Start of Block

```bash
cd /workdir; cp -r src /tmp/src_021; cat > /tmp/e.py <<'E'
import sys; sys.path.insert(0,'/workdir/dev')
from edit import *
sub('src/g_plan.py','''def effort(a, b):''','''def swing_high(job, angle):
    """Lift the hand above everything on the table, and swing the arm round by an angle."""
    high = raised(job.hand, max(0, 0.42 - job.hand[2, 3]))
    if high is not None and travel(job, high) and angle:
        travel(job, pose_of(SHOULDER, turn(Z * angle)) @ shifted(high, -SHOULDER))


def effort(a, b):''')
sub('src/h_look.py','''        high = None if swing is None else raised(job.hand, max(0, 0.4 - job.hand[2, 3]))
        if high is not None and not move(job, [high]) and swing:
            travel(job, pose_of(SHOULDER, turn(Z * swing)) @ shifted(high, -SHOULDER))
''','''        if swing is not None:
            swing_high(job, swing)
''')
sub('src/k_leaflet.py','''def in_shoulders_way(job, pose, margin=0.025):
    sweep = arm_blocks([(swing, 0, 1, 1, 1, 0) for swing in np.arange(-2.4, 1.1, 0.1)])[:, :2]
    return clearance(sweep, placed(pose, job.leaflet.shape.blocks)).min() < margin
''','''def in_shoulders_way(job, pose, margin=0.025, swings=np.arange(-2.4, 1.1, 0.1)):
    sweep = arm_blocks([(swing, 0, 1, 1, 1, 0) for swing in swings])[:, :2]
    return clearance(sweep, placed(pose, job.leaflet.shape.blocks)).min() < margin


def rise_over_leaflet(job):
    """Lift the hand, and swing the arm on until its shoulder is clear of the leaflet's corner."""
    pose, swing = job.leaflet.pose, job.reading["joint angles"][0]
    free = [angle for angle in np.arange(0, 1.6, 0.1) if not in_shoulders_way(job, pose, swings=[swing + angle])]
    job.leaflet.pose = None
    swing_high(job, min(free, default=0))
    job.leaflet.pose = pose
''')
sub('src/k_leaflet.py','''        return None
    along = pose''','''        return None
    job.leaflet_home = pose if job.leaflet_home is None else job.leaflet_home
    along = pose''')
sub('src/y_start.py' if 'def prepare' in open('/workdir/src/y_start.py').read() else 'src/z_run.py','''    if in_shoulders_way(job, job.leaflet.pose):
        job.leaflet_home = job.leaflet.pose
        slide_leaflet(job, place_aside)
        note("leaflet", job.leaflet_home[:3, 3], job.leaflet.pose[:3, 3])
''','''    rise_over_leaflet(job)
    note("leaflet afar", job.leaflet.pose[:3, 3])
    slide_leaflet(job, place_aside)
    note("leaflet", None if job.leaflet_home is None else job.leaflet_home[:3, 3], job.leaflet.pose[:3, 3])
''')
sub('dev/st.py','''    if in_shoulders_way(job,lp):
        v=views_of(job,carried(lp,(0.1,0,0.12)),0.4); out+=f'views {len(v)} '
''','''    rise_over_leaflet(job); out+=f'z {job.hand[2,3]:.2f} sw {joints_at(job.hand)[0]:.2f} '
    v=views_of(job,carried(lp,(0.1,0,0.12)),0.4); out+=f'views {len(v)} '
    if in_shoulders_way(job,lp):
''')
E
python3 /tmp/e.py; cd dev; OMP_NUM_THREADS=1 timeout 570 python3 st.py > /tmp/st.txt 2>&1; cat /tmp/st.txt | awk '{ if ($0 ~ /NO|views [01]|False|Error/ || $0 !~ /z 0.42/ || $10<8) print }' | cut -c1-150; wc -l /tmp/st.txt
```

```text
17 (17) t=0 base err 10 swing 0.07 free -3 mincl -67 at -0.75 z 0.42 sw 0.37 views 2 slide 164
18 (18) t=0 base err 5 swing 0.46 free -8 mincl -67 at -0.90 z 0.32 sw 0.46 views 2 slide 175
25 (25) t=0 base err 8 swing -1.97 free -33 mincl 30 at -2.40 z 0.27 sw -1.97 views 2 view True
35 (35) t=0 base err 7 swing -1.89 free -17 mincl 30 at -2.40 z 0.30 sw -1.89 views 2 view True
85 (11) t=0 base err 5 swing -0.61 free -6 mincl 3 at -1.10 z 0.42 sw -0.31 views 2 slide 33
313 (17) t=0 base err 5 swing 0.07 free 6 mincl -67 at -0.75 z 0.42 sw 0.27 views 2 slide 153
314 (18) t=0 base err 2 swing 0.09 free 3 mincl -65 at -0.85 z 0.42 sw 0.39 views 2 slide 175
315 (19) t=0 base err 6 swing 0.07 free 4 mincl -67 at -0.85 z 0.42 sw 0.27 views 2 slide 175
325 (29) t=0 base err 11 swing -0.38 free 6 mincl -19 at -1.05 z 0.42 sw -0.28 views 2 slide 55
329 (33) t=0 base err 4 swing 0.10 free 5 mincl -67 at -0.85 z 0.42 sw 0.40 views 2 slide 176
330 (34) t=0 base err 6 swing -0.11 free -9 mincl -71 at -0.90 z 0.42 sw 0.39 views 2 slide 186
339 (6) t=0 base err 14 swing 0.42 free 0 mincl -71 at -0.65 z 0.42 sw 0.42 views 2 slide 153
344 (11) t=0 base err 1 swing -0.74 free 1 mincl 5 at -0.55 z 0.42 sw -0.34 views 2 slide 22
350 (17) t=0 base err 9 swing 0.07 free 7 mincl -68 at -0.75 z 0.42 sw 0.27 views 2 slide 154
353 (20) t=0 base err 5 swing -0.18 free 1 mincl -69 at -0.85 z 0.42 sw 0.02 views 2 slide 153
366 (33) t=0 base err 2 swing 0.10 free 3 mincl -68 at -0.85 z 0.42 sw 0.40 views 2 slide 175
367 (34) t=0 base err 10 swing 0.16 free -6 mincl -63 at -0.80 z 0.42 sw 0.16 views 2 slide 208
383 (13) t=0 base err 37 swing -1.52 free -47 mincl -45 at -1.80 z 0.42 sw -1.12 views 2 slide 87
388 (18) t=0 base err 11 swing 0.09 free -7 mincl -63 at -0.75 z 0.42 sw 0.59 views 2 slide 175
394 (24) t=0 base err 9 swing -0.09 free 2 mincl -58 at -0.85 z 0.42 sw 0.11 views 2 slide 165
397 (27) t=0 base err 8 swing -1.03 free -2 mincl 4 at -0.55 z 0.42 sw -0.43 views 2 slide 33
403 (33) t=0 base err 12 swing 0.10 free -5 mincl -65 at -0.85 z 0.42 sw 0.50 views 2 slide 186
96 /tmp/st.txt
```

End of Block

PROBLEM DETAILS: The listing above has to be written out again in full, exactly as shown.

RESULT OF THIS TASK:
```bash
cd /workdir; cp -r src /tmp/src_021; cat > /tmp/e.py <<'E'
import sys; sys.path.insert(0,'/workdir/dev')
from edit import *
sub('src/g_plan.py','''def effort(a, b):''','''def swing_high(job, angle):
    """Lift the hand above everything on the table, and swing the arm round by an angle."""
    high = raised(job.hand, max(0, 0.42 - job.hand[2, 3]))
    if high is not None and travel(job, high) and angle:
        travel(job, pose_of(SHOULDER, turn(Z * angle)) @ shifted(high, -SHOULDER))


def effort(a, b):''')
sub('src/h_look.py','''        high = None if swing is None else raised(job.hand, max(0, 0.4 - job.hand[2, 3]))
        if high is not None and not move(job, [high]) and swing:
            travel(job, pose_of(SHOULDER, turn(Z * swing)) @ shifted(high, -SHOULDER))
''','''        if swing is not None:
            swing_high(job, swing)
''')
sub('src/k_leaflet.py','''def in_shoulders_way(job, pose, margin=0.025):
    sweep = arm_blocks([(swing, 0, 1, 1, 1, 0) for swing in np.arange(-2.4, 1.1, 0.1)])[:, :2]
    return clearance(sweep, placed(pose, job.leaflet.shape.blocks)).min() < margin
''','''def in_shoulders_way(job, pose, margin=0.025, swings=np.arange(-2.4, 1.1, 0.1)):
    sweep = arm_blocks([(swing, 0, 1, 1, 1, 0) for swing in swings])[:, :2]
    return clearance(sweep, placed(pose, job.leaflet.shape.blocks)).min() < margin


def rise_over_leaflet(job):
    """Lift the hand, and swing the arm on until its shoulder is clear of the leaflet's corner."""
    pose, swing = job.leaflet.pose, job.reading["joint angles"][0]
    free = [angle for angle in np.arange(0, 1.6, 0.1) if not in_shoulders_way(job, pose, swings=[swing + angle])]
    job.leaflet.pose = None
    swing_high(job, min(free, default=0))
    job.leaflet.pose = pose
''')
sub('src/k_leaflet.py','''        return None
    along = pose''','''        return None
    job.leaflet_home = pose if job.leaflet_home is None else job.leaflet_home
    along = pose''')
sub('src/y_start.py' if 'def prepare' in open('/workdir/src/y_start.py').read() else 'src/z_run.py','''    if in_shoulders_way(job, job.leaflet.pose):
        job.leaflet_home = job.leaflet.pose
        slide_leaflet(job, place_aside)
        note("leaflet", job.leaflet_home[:3, 3], job.leaflet.pose[:3, 3])
''','''    rise_over_leaflet(job)
    note("leaflet afar", job.leaflet.pose[:3, 3])
    slide_leaflet(job, place_aside)
    note("leaflet", None if job.leaflet_home is None else job.leaflet_home[:3, 3], job.leaflet.pose[:3, 3])
''')
sub('dev/st.py','''    if in_shoulders_way(job,lp):
        v=views_of(job,carried(lp,(0.1,0,0.12)),0.4); out+=f'views {len(v)} '
''','''    rise_over_leaflet(job); out+=f'z {job.hand[2,3]:.2f} sw {joints_at(job.hand)[0]:.2f} '
    v=views_of(job,carried(lp,(0.1,0,0.12)),0.4); out+=f'views {len(v)} '
    if in_shoulders_way(job,lp):
''')
E
python3 /tmp/e.py; cd dev; OMP_NUM_THREADS=1 timeout 570 python3 st.py > /tmp/st.txt 2>&1; cat /tmp/st.txt | awk '{ if ($0 ~ /NO|views [01]|False|Error/ || $0 !~ /z 0.42/ || $10<8) print }' | cut -c1-150; wc -l /tmp/st.txt
```

```text
17 (17) t=0 base err 10 swing 0.07 free -3 mincl -67 at -0.75 z 0.42 sw 0.37 views 2 slide 164
18 (18) t=0 base err 5 swing 0.46 free -8 mincl -67 at -0.90 z 0.32 sw 0.46 views 2 slide 175
25 (25) t=0 base err 8 swing -1.97 free -33 mincl 30 at -2.40 z 0.27 sw -1.97 views 2 view True
35 (35) t=0 base err 7 swing -1.89 free -17 mincl 30 at -2.40 z 0.30 sw -1.89 views 2 view True
85 (11) t=0 base err 5 swing -0.61 free -6 mincl 3 at -1.10 z 0.42 sw -0.31 views 2 slide 33
313 (17) t=0 base err 5 swing 0.07 free 6 mincl -67 at -0.75 z 0.42 sw 0.27 views 2 slide 153
314 (18) t=0 base err 2 swing 0.09 free 3 mincl -65 at -0.85 z 0.42 sw 0.39 views 2 slide 175
315 (19) t=0 base err 6 swing 0.07 free 4 mincl -67 at -0.85 z 0.42 sw 0.27 views 2 slide 175
325 (29) t=0 base err 11 swing -0.38 free 6 mincl -19 at -1.05 z 0.42 sw -0.28 views 2 slide 55
329 (33) t=0 base err 4 swing 0.10 free 5 mincl -67 at -0.85 z 0.42 sw 0.40 views 2 slide 176
330 (34) t=0 base err 6 swing -0.11 free -9 mincl -71 at -0.90 z 0.42 sw 0.39 views 2 slide 186
339 (6) t=0 base err 14 swing 0.42 free 0 mincl -71 at -0.65 z 0.42 sw 0.42 views 2 slide 153
344 (11) t=0 base err 1 swing -0.74 free 1 mincl 5 at -0.55 z 0.42 sw -0.34 views 2 slide 22
350 (17) t=0 base err 9 swing 0.07 free 7 mincl -68 at -0.75 z 0.42 sw 0.27 views 2 slide 154
353 (20) t=0 base err 5 swing -0.18 free 1 mincl -69 at -0.85 z 0.42 sw 0.02 views 2 slide 153
366 (33) t=0 base err 2 swing 0.10 free 3 mincl -68 at -0.85 z 0.42 sw 0.40 views 2 slide 175
367 (34) t=0 base err 10 swing 0.16 free -6 mincl -63 at -0.80 z 0.42 sw 0.16 views 2 slide 208
383 (13) t=0 base err 37 swing -1.52 free -47 mincl -45 at -1.80 z 0.42 sw -1.12 views 2 slide 87
388 (18) t=0 base err 11 swing 0.09 free -7 mincl -63 at -0.75 z 0.42 sw 0.59 views 2 slide 175
394 (24) t=0 base err 9 swing -0.09 free 2 mincl -58 at -0.85 z 0.42 sw 0.11 views 2 slide 165
397 (27) t=0 base err 8 swing -1.03 free -2 mincl 4 at -0.55 z 0.42 sw -0.43 views 2 slide 33
403 (33) t=0 base err 12 swing 0.10 free -5 mincl -65 at -0.85 z 0.42 sw 0.50 views 2 slide 186
96 /tmp/st.txt
```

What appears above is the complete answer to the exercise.